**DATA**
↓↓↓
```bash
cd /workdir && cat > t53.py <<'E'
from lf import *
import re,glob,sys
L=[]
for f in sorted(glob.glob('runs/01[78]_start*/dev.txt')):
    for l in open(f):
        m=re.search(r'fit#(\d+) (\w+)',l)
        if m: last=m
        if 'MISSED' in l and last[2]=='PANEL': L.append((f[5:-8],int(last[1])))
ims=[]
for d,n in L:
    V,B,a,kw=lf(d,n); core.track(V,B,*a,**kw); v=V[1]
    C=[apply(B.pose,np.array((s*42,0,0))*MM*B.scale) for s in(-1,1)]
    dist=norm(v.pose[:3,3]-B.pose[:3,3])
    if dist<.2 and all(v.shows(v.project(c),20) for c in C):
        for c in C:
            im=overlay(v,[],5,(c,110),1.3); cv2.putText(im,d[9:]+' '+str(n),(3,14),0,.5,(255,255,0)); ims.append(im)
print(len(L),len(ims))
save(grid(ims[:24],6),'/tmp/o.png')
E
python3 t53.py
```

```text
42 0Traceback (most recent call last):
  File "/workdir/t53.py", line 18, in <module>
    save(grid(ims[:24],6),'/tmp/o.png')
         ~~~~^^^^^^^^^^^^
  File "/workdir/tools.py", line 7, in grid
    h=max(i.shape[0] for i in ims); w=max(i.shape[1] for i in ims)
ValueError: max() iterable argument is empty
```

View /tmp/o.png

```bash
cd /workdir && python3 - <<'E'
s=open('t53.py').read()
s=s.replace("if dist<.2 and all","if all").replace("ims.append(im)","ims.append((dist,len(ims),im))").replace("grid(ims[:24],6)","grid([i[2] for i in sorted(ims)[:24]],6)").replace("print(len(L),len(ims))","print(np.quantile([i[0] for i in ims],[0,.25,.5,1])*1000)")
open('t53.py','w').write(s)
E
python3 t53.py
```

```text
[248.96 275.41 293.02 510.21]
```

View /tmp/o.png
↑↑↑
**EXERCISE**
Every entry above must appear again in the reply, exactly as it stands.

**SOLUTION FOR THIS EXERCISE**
```bash
cd /workdir && cat > t53.py <<'E'
from lf import *
import re,glob,sys
L=[]
for f in sorted(glob.glob('runs/01[78]_start*/dev.txt')):
    for l in open(f):
        m=re.search(r'fit#(\d+) (\w+)',l)
        if m: last=m
        if 'MISSED' in l and last[2]=='PANEL': L.append((f[5:-8],int(last[1])))
ims=[]
for d,n in L:
    V,B,a,kw=lf(d,n); core.track(V,B,*a,**kw); v=V[1]
    C=[apply(B.pose,np.array((s*42,0,0))*MM*B.scale) for s in(-1,1)]
    dist=norm(v.pose[:3,3]-B.pose[:3,3])
    if dist<.2 and all(v.shows(v.project(c),20) for c in C):
        for c in C:
            im=overlay(v,[],5,(c,110),1.3); cv2.putText(im,d[9:]+' '+str(n),(3,14),0,.5,(255,255,0)); ims.append(im)
print(len(L),len(ims))
save(grid(ims[:24],6),'/tmp/o.png')
E
python3 t53.py
```

```text
42 0Traceback (most recent call last):
  File "/workdir/t53.py", line 18, in <module>
    save(grid(ims[:24],6),'/tmp/o.png')
         ~~~~^^^^^^^^^^^^
  File "/workdir/tools.py", line 7, in grid
    h=max(i.shape[0] for i in ims); w=max(i.shape[1] for i in ims)
ValueError: max() iterable argument is empty
```

View /tmp/o.png

```bash
cd /workdir && python3 - <<'E'
s=open('t53.py').read()
s=s.replace("if dist<.2 and all","if all").replace("ims.append(im)","ims.append((dist,len(ims),im))").replace("grid(ims[:24],6)","grid([i[2] for i in sorted(ims)[:24]],6)").replace("print(len(L),len(ims))","print(np.quantile([i[0] for i in ims],[0,.25,.5,1])*1000)")
open('t53.py','w').write(s)
E
python3 t53.py
```

```text
[248.96 275.41 293.02 510.21]
```

View /tmp/o.png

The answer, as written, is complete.